How like EB to use an assumed name, and especialy here at The Adlon, where he´ll be rubbing elbows with every shallow middle- class cliché you´d never want to meet, the exact type of people he exposes in his novels. How like EB, how perfectly ironic! Ha-ha-ha!

8:04. I had really hoped to catch EB before he left for the reading, but since nobody answers his door I can only assume that the department of litteratur heads have him hog-tied at Andrea´s Butcher Block, one of the upscale slaughterhouses this town calls a restaurent. I can see it now: The principle and his spaniels are shoveling forkfuls of red meat while poor EB just sits there, tuning out their petty conversation and gagging at the site of the food on his plate. I think its pretty obvious that the Litteratur Department knows nothing about EB. They just see him as another feather in their cap, a name they can use to attract new students. It makes me sick. They fly him in for a few days, race him around University like a greyhound, and then bore him to death with their talk of funding cutbacks and Who´s Who on campus. I´ve been standing outside this door for the last twenty minutes, so I think it´s also very obvious that they´re herding EB straight from the restaurent to the Pavilion of Thought at Humboldt.

At first I was exited about tonight´s reading, but now I say forget it - if EB has been rusched around by these university types all day, then I know he´ll be too exhausted to express himself. I had a feeling this might happen, so I arranged for a few people to tape tonight´s reading at the Pavillion. Siri, if left to her own devices, can tend to get a little too artsy for her own good, so I got Walter as a backup. Deep down in his middleclass heart, Walter would just love to wear a jumsuit and boss people around. While I really hate his politics, I trust his overall skill much more than I trust Siri´s. She taped last years Auster lecture and keept the camera aimed at his feet the entire time, and he wasn´t dancing or anything!

Another reason for boycotting tonight´s lecture is that I don´t think I can sit back and watch while EB wastes his time reading to an audience of a thoudsand kids who can´t even begin to understand his work. The students began lining up outside the Pavillion hours ago. They´re holding EB´s book in one hand and some bullshit ecomomic text in the other, economics or political science or whatever it is they´re really interested in. Most of them had never even heard of EB before Stinging Ray, but they act as if they have been reading EB for ever. I want to confront them. I want to ask them where they were when EB was physically attacked after the release of Magnetic Fields. Where were they when EB needed support after the media trashed Bee Bee ? These kids all act like they understand EB and it makes me sick to hear their lame opinions on his work. This afternoon I overheard a girl telling her boyfriend that EB´s work mirrored the opression inherent in Western capitalist society. She read that off the dust jacket. She doesn´t know shit about EB. She was wearing clothes that EB would really hate. Here at University I am surrounded by jokes like her.

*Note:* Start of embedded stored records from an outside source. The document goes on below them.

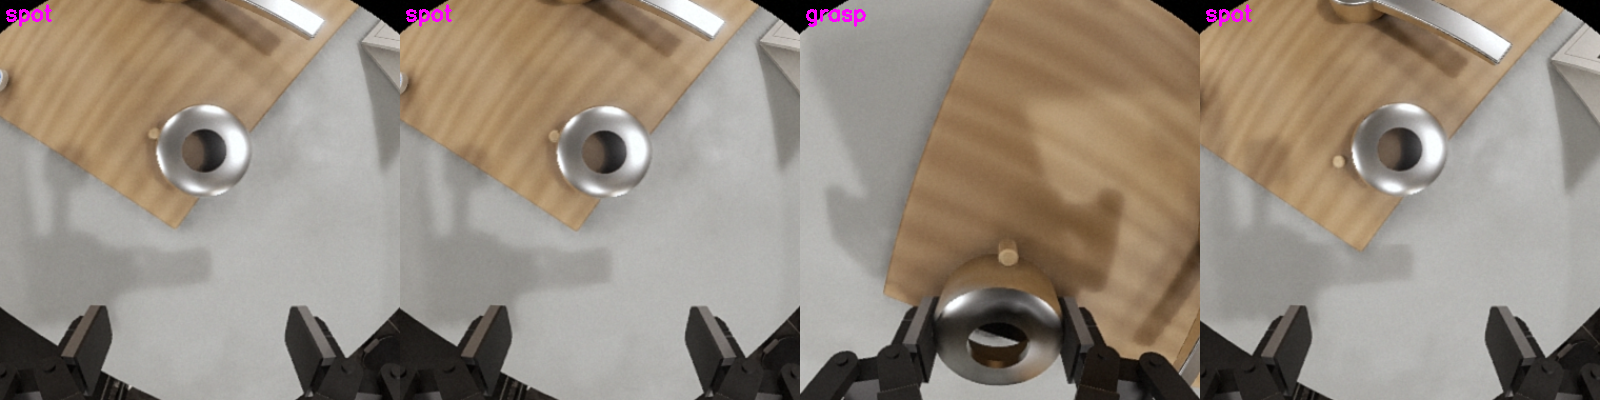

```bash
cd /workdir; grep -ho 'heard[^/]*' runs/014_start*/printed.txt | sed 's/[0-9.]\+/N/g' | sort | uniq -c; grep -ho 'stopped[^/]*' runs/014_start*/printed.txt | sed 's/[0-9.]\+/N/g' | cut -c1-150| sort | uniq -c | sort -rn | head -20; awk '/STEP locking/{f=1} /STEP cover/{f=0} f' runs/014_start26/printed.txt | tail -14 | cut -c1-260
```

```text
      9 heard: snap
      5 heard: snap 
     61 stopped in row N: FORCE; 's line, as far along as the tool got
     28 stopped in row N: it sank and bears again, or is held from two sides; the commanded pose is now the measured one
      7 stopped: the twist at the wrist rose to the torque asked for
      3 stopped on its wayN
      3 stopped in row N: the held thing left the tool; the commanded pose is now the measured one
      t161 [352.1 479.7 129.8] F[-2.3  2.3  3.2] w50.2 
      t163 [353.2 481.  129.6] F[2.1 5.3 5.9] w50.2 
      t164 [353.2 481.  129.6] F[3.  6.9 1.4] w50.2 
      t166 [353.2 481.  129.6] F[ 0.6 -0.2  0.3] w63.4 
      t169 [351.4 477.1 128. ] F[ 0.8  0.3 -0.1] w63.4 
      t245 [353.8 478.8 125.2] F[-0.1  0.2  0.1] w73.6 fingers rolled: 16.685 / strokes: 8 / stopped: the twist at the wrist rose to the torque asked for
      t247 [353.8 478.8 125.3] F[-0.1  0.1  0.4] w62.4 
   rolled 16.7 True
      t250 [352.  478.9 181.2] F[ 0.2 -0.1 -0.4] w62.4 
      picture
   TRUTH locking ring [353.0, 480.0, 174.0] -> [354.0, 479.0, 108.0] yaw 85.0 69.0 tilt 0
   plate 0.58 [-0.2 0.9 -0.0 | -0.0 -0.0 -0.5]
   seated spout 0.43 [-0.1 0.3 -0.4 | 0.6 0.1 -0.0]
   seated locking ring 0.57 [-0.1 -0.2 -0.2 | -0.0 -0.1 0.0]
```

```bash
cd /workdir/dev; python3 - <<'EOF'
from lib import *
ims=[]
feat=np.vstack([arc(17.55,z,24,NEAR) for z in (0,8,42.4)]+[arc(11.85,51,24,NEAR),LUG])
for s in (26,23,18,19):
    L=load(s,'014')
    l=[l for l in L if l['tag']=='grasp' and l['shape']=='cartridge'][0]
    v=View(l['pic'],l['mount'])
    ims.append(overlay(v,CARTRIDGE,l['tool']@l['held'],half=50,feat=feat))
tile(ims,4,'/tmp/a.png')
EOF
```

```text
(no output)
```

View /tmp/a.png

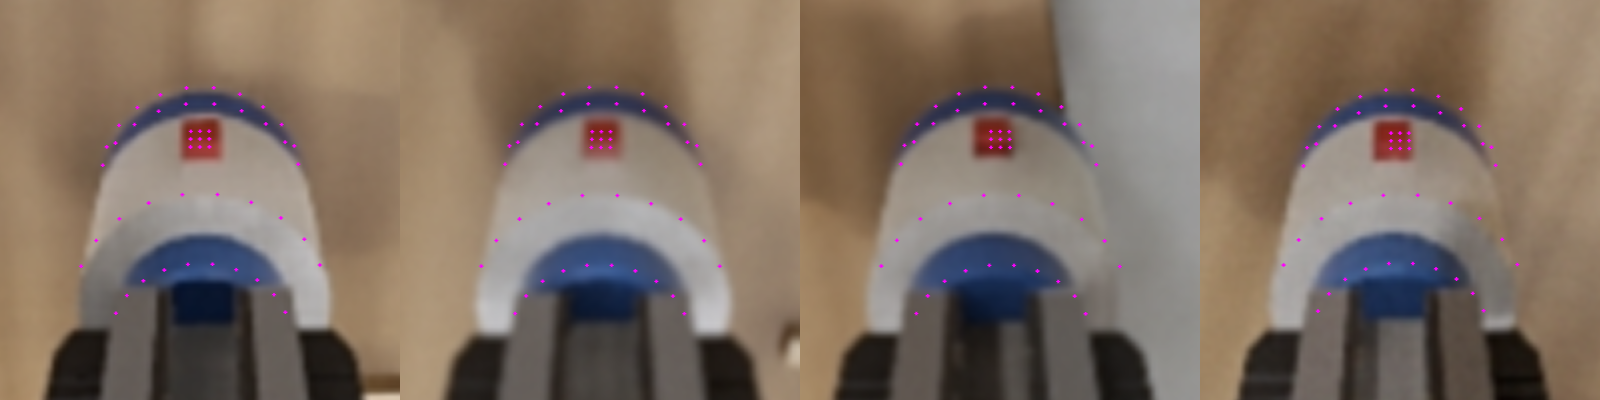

My head is still spinning from the reading EB gave in my master´s writing seminar this afternoon. I´d looked forward to some one-on-one contact, but the room was packed with people who aren´t even enrolled in the seminar. These kids weren´t writers, they were faked. But did the teacher ask them to leave ? Did Professor Nobody tell them that this was a class for serious writers ? Of course not. He makes his cowardice with this "We´re all here to learn" cheeriness that really makes me sick. It was perfect then when EB walked into the classroom. He saw all the copies of Milchmann on our desks and he picked up my copy and said, "Who´s making you read this shit ?". It was so perfect. Professor Nobody just stood there pretending he hadn´t heard EB´s remark. He just stood there and tucked in his shirt. He couldn´t even own up to it! I think EB hates Milchmann for the same reasons I do, because she´s a facist, a typical bourgeois racist, a judgemental Christian right-wing parrot, and a timid writer who relies on grammer to carry her through the page. I hate Milchmann, I really do!

EB´s reading was wonderful assertive. He read a few sections from Magnetic Fields, parts that I had practically memorized even through the book only came out last month. He never numbers his pages, but I was with him for a good quater at the beginning of the second part. I just mouthed the words while he read. I wasn´t doing it for the attention; it´s just a reflex action because I know his work, all of it, so well. After the reading, Professor Nobody opened the floor for questions, which was a mistake because it´s allways the stupidest people who ask the most questions. For example, one guy who´s not even in the writing seminar raised his hand and said, "I tried reading your third novel but gave up when I realized that all of the characters were going by the name Bee Bee. I found it confusing; I had a real problem with it". Ha-ha-ha! Right, he had a problem with it. EB was great. He just looked at this guy and said, "Well, if it´s giving you trouble, then I guess I´ll just have to rewrite it in simpler terms. I thought I might continue work on my new project, but if Bee Bee confuses you, then I guess it´s back to the drawing board". Everyone laughed but you could tell that they had problems with Bee Bee too. I didn´t laugh because I don´t have any problems with it. I have no problems with EB. Siri raised her hand and asked EB if he had grown up in Köln, which ofcourse he had. It´s right there in his writing, and besides, it says so on the back of all his books. EB answered her; he just said yes, but in a bored way that acknowledged the dumbness of the question. It really was a stupid question and I laughed when she asked it. I was the only one laughing, which simply proves how well I know EB´s life. He gave me a little glance, a little smile, when I laughed. I´ve spent a lot of time in Köln, and I´m often asked that same question myself. I wasn´t raised there, but I could have been.

The questions continued and were all incredibly stupid until I asked EB if the tall blond character in Magnetic Fields was based on his former girlfriend Casssandra Mitzi, the fashion model. I just wanted EB to realize that there are some of us who understand his life and work. My Kölner friend, Daniel Wexler had gone to University with Cassandra and he used to fill me in on a lot of details, like what a bitch she really is and how she uses people. Cassandra really put EB through the wringer over that phony abuse scandal. She´ll do anything for a media attention. She´s not even that pretty.

I asked the question, and EB looked at me with a lot of pain, a great deal of pain and anguish in his eyes, and said that Magnetic Fields was a work of fiction and that his inspirations were none of anyone´s buisness. A group of people laughed when he said that. I laughed too because I know that, on the surface, my questions sounded nosy, but I didn´t mean in that way. I realize it would have been impossible for him to open up and really talk about his work in that atmosphere, surrounded by so many people, who don´t know him the way I do. I can understand EB´s creative process and his life, and that´s why I really need to sit down and talk with him. I saw the pain in his eyes. I need to sit him down and let him know that I´m behind him one hundred percent.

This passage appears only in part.